Because it is such a stark example of how a well-intentioned energy mandate can have significant negative consequences for affordable housing, my testimony will focus primarily on problems and solutions with regard to the DOE energy standards for manufactured housing. This should be of particular interest to this subcommittee, as HUD is supposed to have sole responsibility for federal manufactured home construction standards according to the MHCSS. MHI calls on Congress to reaffirm HUD's exclusive role in setting manufactured housing construction standards by passing H.R. 3327, the Manufactured Housing Affordability and Energy Efficiency Act of 2023, which is bipartisan legislation that will subject all building standards for manufactured housing to the HUD Code process. This would eliminate crippling conflicts in federal regulations over the construction of manufactured homes, which currently have now emerged between DOE's standard and the HUD Code. H.R 3327 would ensure that homeownership affordability and the logistics of factory-built construction get fair consideration in the development of federal manufactured home standards, which was the original intent of Congress in establishing a federal construction code for manufactured housing.

My testimony will also touch on other manufactured home availability and affordability issues where we believe Congress and federal agencies can take constructive actions to expand homeownership opportunities. Rather than artificially making it more difficult for us to produce quality, affordable housing we believe there are things that Congress and federal agencies can do to facilitate the availability of manufactured housing. For example, HUD is authorized to, and should do more to, intervene when localities impose barriers restricting manufactured housing. MHI also supports the specific items in the Administration's Housing Supply Action Plan calling for increasing the usability of FHA's Title I loan program for manufactured housing (including greater securitization of Title I loans through Ginnie Mae's platform) and updating the HUD Code to allow manufacturers to modernize and expand their production lines. In addition, Congress should support the preservation, expansion and development of manufactured home communities.

Manufactured Housing Has a Critical Role in Meeting Nation's Housing Supply Challenges

As Congress confronts the nation's housing supply challenges, it is important that the Committee understand that manufactured housing is the largest form of unsubsidized affordable housing in the United States - and by far the most affordable homeownership option for American families. However, the longstanding historical role of manufactured housing as the most affordable homeownership option could be undermined severely depending on how certain federal policies are handled.

Manufactured housing offers affordability and quality to consumers because of technological advancements, cost savings, and efficiencies associated with the factory-built process.
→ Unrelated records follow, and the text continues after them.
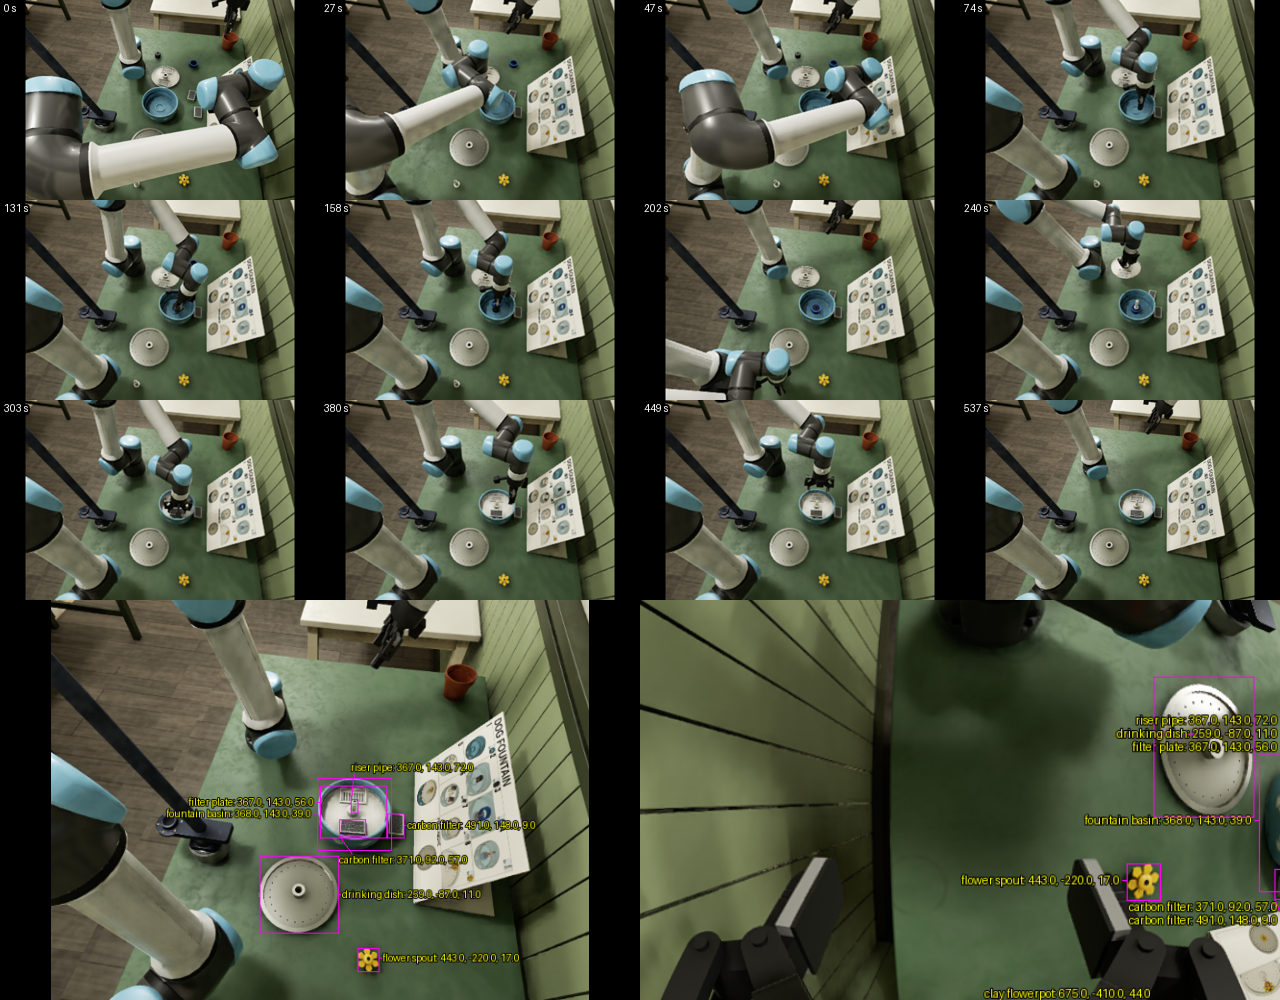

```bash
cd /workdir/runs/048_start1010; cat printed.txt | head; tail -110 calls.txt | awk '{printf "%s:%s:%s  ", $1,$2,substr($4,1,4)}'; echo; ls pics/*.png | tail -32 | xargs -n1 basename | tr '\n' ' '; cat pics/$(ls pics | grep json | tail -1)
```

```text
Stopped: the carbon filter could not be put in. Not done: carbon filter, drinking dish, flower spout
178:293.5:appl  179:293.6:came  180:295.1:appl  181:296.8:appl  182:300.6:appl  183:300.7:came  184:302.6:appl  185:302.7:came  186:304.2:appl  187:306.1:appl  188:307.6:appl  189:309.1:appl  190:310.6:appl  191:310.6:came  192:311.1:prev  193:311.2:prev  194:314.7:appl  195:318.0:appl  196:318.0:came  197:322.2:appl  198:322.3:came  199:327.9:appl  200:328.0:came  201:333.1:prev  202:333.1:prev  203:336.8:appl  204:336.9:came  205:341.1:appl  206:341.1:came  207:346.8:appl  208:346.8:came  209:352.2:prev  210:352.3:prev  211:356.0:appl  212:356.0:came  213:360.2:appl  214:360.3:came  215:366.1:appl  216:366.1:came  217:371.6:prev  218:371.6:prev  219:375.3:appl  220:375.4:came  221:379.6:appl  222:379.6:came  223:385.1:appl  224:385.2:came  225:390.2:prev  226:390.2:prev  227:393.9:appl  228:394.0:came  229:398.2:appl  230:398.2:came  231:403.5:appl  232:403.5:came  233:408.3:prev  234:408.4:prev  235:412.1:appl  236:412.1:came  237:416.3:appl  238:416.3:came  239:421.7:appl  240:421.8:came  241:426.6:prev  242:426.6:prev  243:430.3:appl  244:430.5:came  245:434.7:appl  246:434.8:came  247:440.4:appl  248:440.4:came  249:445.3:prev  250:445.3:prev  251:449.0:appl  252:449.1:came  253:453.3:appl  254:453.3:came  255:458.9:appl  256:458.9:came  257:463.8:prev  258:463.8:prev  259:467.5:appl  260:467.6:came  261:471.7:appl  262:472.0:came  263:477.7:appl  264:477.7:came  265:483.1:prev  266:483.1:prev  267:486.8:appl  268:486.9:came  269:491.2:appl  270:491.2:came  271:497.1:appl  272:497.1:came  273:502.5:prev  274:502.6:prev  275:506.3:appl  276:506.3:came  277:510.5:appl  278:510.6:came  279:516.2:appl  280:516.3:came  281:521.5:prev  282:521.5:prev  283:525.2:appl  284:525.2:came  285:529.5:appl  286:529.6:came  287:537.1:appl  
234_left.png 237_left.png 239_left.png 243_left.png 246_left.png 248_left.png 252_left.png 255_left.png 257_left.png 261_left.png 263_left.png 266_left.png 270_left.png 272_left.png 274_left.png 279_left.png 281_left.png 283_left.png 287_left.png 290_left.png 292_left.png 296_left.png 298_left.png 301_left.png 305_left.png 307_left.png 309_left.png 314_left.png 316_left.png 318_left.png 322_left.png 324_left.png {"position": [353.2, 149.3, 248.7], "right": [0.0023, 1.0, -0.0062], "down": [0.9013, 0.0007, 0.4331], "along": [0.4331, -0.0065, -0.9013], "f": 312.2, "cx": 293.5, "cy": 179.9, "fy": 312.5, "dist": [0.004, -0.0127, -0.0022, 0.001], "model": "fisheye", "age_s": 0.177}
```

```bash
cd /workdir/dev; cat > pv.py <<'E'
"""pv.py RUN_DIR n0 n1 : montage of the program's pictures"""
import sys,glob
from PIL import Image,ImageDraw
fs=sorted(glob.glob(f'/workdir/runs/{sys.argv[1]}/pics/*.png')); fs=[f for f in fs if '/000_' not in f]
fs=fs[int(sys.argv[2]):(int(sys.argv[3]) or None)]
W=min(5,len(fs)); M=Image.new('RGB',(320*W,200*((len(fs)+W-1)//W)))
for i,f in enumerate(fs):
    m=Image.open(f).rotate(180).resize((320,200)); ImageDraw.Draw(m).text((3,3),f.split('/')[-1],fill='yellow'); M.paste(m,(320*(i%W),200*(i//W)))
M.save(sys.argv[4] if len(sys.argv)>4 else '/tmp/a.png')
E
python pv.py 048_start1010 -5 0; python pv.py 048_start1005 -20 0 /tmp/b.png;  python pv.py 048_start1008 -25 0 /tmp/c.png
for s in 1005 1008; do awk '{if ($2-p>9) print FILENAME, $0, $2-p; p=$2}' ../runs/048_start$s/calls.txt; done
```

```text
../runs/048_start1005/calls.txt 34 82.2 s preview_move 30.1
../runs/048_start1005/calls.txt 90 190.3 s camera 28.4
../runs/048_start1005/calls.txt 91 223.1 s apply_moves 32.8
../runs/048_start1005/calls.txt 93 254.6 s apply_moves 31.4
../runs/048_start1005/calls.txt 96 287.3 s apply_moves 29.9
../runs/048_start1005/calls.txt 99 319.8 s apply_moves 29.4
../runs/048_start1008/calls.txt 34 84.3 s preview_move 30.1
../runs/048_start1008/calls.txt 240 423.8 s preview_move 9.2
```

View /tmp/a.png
Manufactured housing is the only type of housing constructed to a federal residential building code, which is regulated by HUD. The HUD Code's single regulatory framework for home design and construction includes standards for health, safety, energy efficiency, and durability. Since 2000, these federal standards have been developed and revised through a deliberative body made up of industry professionals, state officials, and consumers - the Manufactured Housing Consensus Committee (MHCC) - which makes recommendations for the HUD Secretary to act on, retaining final authority over new standards. Further, manufactured homes are subject to minimum federal installation standards. As a result, consumers enjoy the reliability of new manufactured homes that meet high and uniform national standards.

In 2022, the average sale price of a new site-built single-family home without land was $413,160. By comparison, in 2022, the average price of a new manufactured home was $127,250. In addition, statistics dramatically show that manufactured homes disproportionately serve low and moderate-income families, compared to site-built homes. The average manufactured home homeowner's median household income is approximately $35,000 per year, far below the national average. In contrast, the average median income for a site-built homeowner is over $100,000.

The manufactured housing industry is at a critical crossroads due to regulatory barriers and market forces. Cumulative shipments from January 1 through April 30, 2023, decreased by 30 percent compared to the same time period of 2022. April 2023 shipments were down 34 percent compared to April 2022 shipments. These decreases in shipments are being caused by prospective homeowners being priced out of potential purchase due to increased costs of construction and skyrocketing mortgage interest rates - factors affecting all segments of the housing industry. When families are priced out of buying a manufactured home, they are priced out of the security and wealth-building benefits of homeownership.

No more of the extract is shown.